There are Welsh Historical Journals on-line at the National Library of Wales site (or if you prefer, Llyfrgell Genedlaethol Cymru). Today, I found an article on Abersychan from where my Ancestress Eleanor Vaughan left in 1856 to come to Zion. Her husband having died in 1851, she left behind all her children. It was a son and a couple of grandchildren of hers and their families that came to America in the 1880s. Her son, John, is listed on the census and birth records of his children as a puddler. That was likely at the Abersychan Ironworks described in the article.
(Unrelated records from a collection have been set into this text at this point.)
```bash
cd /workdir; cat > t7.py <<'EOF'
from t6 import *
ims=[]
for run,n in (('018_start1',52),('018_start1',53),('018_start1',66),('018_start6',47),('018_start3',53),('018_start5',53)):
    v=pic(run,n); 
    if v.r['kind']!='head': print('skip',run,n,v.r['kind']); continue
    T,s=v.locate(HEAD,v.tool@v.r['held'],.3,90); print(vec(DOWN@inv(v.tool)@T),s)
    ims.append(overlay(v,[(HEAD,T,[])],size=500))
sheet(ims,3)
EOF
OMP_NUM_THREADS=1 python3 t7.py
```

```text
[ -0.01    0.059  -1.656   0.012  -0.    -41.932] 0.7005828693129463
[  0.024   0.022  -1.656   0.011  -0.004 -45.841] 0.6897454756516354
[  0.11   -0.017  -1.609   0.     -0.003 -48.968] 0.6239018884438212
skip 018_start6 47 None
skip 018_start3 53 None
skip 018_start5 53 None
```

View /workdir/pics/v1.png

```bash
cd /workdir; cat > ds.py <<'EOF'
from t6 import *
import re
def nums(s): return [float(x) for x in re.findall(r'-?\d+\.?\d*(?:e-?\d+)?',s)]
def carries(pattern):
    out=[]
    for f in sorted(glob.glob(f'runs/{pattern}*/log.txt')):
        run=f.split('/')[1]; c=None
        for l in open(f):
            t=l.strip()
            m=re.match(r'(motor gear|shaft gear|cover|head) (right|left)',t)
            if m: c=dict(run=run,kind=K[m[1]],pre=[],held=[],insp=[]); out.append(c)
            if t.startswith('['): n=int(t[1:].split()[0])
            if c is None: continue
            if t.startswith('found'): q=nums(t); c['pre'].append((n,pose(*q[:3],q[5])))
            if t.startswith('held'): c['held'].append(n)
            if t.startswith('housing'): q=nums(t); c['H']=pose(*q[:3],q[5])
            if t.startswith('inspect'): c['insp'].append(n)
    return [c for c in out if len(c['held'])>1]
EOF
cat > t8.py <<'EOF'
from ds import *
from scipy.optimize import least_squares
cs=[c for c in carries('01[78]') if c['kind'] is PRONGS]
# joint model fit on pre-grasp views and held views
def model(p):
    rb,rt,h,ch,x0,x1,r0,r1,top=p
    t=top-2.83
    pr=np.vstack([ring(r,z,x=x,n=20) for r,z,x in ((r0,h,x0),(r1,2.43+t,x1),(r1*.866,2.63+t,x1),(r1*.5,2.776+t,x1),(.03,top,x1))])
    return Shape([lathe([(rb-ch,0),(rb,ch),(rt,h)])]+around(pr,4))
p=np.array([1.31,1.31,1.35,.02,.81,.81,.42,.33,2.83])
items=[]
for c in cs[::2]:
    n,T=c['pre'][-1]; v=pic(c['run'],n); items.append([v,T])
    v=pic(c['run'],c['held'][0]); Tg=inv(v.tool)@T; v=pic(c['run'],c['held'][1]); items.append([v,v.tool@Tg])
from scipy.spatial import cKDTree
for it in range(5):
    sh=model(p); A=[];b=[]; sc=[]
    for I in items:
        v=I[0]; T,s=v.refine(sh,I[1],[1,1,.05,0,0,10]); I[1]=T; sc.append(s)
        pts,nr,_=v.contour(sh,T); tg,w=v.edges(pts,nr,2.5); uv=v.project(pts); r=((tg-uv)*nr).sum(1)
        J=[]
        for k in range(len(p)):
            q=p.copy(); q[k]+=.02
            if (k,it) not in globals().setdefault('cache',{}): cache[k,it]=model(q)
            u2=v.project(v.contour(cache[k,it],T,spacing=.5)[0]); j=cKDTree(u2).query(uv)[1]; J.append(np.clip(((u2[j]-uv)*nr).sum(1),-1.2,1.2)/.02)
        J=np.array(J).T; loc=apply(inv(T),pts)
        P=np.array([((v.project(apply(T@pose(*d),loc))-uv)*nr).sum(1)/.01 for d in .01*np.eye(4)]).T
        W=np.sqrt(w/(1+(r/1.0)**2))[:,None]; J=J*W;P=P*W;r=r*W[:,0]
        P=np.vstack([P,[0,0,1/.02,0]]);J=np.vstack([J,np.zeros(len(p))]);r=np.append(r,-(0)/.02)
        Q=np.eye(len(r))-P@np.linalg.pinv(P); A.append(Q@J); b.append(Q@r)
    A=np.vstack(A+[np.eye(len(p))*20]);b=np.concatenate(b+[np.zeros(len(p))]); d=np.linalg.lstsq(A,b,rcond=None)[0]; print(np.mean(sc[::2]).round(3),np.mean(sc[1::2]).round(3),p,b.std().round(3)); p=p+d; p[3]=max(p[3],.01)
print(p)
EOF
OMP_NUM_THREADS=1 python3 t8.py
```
But I could never figure out why the son John seemed to be moving back and forth around the mountain a few miles between the beautiful village of Llanfoist and the industrial valley where the Ironworks at Abersychan fouled the air. The article explained that by the very nature of British Capitalism exploiting the resources, workers, and the free markets resulted in frequent booms and busts as the furnaces and mines opened and closed. Then there were the "industrial actions," what we call "strikes," generally unsuccessful, in which the workers stopped work attempting to obtain better conditions than maybe those pictured above.
On our recent trip across the Wyoming plains, I asked my wife why Eleanor would want to leave the beautiful green hills of Wales to cross the ocean and walk to Utah with a handcart. More of a practical person, she wisely said that our corner of Wales wasn't as green and pretty back then as we saw it a couple of years ago. She said that in those days, the people lived in horrible poverty. The picture above nails that home.
There were a lot of those poor punished for crime. The only thing I came across in the local papers for my family was rather tame:
PETTY SESSIONS.—MARCH 23, 1853. Magistrates present-F. H. Williams, Esq., and the Rev. G. W. Gabb. George Hewson, constable of Llanfoist, charged Elisha Price, James Probert, John Vaughan, and William Vaughan, with assaulting him. On Sunday, the 13th instant, a great noise was made in the village of Llanfoist, greatly to the annoyance of the inhabitants. Complainant's attention was directed to it by some of the neighbours—upon endeavouring to quell the noise, he found it necessary to apprehend William Vaughan, when the other defendant treated him very rudely —used a great deal of bad language, and knocked off his hat; but he was not struck by any one else. They were all tipsy. The constable's evidence was fully corroborated by that of Mr. Thomas Johnson, of Abergavenny. The defendants were all bound over to keep the peace on their own recognizances, in the sum of £10 each, for three months, and pay expenses 13s. 6d. each.
John and William Vaughan were sons of Eleanor at ages 28 and 22. I imagine the unnamed defendant of the group who "very rudely" knocked off the constable's hat was likely the brother of William, John. I wonder if Eleanor wished her sons had been more attentive to the Mormon Elders. John's son Thomas, at the time three years old and eventually my 2nd-Great-Grandfather, was.
He came to America three years after his Uncle "Willie," the one who had a little trouble with the constable.